What Is Dynamic Memory?

Memory allocation is a very important part of software development. When the program is loaded into the system memory, the memory region allocated to the program is divided into three broad regions: stack, heap, and code.

Program Memory Layout
Program Memory Layout

Stack region is used for storing program's local variables when they're declared. Also, variables and arrays declared at the start of a function, including main, are allocated stack space. Stacks grow from high address to low address.

Heap region is exclusively for dynamic memory allocation. Unlike stacks, heaps grow from low address to high address.

Code region can be further divided as follows:

  • BSS segment: stores uninitialized static variables
  • Data segment: stores static variables that are initialized
  • Text segment: stores the program's executable instructions

Dynamic Memory Allocation

Dynamic memory allocation refers to managing system memory at runtime. Dynamic memory management in C programming language is performed via a group four functions named malloc(), calloc(), realloc(), and free(). These four dynamic memory allocation functions of the C programming language are defined in the C standard library header file <stdlib.h>. Dynamic memory allocation uses the heap space of the system memory. Let's examine the four dynamic memory management functions in more detail.

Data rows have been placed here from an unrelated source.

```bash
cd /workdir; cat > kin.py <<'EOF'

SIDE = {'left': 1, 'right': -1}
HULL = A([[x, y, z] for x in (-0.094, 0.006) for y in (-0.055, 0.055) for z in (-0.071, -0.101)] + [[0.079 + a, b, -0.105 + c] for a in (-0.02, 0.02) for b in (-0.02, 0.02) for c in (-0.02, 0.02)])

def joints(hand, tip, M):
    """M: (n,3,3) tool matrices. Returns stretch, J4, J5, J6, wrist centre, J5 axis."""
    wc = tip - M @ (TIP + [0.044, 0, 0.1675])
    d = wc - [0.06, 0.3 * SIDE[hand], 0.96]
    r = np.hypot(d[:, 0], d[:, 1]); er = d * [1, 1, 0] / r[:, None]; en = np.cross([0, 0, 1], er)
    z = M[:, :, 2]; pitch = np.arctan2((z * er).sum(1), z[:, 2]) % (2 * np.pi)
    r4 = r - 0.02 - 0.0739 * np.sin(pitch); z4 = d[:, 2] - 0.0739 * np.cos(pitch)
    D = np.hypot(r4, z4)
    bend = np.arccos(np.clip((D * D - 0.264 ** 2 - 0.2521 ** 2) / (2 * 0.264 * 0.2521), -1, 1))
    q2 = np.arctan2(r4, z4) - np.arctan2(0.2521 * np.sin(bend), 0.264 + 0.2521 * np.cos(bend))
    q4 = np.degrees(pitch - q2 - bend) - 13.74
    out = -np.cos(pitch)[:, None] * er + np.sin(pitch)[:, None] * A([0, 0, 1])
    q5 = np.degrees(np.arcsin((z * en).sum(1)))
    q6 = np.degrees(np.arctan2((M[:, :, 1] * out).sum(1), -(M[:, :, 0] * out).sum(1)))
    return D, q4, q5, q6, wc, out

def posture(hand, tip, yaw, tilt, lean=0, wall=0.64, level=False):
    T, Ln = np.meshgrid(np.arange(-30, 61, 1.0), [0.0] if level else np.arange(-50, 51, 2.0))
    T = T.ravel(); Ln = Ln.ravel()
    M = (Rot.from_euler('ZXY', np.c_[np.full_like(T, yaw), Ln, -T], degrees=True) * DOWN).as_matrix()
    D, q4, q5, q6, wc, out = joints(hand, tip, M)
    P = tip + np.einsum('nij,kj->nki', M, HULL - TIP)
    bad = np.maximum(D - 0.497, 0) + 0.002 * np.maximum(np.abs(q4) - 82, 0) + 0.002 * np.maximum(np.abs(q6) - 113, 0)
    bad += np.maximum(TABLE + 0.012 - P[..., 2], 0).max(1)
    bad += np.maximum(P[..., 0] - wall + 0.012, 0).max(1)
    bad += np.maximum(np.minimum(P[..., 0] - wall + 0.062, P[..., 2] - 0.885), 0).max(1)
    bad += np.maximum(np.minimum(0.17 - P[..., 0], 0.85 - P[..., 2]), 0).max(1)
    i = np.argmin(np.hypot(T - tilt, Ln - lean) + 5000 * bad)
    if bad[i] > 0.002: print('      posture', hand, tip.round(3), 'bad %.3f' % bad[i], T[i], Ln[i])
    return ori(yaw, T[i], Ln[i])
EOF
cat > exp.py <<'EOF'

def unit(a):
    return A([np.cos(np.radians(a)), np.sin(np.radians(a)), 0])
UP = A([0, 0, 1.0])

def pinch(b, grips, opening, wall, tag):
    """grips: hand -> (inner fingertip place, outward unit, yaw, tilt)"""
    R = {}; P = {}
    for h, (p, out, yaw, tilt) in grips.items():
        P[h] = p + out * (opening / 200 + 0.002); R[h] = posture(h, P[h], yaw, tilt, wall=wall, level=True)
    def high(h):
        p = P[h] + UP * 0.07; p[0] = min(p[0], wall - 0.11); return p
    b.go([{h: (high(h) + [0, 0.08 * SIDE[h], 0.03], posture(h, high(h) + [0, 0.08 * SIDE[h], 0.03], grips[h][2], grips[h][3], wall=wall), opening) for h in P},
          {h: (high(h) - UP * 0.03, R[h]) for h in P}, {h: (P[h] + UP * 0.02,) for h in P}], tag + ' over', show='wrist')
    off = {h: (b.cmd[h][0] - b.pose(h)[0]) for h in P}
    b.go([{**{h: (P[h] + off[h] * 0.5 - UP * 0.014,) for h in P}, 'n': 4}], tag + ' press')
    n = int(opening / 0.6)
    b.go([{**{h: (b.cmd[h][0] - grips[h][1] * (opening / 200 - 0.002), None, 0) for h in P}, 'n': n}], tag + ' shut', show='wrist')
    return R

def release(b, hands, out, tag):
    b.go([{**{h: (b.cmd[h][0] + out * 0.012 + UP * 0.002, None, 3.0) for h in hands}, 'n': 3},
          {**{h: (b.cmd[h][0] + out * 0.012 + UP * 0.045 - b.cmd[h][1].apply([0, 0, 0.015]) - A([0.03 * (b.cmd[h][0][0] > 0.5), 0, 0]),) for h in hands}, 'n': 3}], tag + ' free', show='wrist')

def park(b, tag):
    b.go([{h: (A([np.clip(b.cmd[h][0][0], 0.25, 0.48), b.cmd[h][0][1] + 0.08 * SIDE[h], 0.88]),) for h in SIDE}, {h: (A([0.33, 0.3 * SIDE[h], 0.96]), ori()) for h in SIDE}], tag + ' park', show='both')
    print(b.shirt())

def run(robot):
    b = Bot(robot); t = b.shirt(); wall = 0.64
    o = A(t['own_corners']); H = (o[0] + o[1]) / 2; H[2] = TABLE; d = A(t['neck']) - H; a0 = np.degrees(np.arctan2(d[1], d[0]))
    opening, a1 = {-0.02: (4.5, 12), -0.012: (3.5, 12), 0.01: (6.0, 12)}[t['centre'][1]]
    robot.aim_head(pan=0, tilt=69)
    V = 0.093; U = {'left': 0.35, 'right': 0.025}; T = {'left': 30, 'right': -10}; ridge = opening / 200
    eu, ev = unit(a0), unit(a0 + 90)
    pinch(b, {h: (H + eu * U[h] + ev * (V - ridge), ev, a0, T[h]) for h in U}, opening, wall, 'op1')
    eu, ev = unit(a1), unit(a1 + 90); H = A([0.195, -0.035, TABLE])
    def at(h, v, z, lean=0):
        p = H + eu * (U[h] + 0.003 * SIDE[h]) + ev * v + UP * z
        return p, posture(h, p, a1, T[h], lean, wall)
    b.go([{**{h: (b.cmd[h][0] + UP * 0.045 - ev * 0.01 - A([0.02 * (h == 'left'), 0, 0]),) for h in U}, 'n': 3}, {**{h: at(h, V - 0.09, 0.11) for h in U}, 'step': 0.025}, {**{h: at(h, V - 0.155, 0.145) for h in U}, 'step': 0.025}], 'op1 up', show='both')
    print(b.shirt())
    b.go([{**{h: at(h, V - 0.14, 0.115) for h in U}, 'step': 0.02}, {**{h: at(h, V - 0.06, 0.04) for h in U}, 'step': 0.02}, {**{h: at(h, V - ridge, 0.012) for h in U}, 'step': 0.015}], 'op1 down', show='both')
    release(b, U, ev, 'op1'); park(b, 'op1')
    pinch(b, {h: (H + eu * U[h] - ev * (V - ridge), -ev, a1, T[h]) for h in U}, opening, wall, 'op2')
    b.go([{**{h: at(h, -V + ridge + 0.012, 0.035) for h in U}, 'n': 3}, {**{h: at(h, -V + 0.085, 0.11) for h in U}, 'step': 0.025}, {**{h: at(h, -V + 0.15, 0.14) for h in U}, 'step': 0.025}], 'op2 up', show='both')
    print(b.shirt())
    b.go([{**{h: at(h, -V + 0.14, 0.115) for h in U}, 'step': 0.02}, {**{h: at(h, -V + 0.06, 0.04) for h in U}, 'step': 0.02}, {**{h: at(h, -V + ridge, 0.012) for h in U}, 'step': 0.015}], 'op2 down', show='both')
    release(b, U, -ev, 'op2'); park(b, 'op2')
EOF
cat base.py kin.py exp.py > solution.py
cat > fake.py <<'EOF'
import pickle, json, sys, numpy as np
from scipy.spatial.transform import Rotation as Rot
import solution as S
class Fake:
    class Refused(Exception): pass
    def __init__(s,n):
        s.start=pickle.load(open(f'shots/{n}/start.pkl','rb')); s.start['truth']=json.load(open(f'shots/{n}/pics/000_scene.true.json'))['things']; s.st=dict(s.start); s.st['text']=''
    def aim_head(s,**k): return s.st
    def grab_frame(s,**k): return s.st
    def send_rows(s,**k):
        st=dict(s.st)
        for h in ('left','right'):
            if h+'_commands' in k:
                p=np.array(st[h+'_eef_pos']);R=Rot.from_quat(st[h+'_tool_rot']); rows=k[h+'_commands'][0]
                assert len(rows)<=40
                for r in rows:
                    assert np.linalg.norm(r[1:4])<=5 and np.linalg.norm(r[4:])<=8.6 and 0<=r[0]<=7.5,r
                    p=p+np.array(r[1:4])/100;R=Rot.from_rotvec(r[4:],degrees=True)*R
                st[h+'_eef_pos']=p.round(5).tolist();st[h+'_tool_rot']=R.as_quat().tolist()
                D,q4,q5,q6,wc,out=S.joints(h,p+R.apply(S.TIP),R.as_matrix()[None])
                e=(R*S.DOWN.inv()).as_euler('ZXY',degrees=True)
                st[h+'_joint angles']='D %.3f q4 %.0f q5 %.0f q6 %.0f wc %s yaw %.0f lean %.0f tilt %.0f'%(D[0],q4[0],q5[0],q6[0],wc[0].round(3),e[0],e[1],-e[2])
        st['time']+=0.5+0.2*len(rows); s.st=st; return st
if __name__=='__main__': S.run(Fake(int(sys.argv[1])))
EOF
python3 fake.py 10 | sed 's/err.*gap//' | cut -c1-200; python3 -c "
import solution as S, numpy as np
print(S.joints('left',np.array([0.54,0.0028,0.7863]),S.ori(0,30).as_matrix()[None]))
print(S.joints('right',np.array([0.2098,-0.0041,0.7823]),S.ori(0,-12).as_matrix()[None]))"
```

Let's first look at malloc(). Malloc() is used to allocate a block of memory on the heap. Specifically, malloc() allocates the user a specified number of bytes but does not initialize. Once allocated, the program accesses this block of memory via a pointer that malloc() returns. The default pointer returned by malloc() is of the type void but can be cast into a pointer of any data type. However, if the space is insufficient for the amount of memory requested by malloc(), then the allocation fails and a NULL pointer is returned.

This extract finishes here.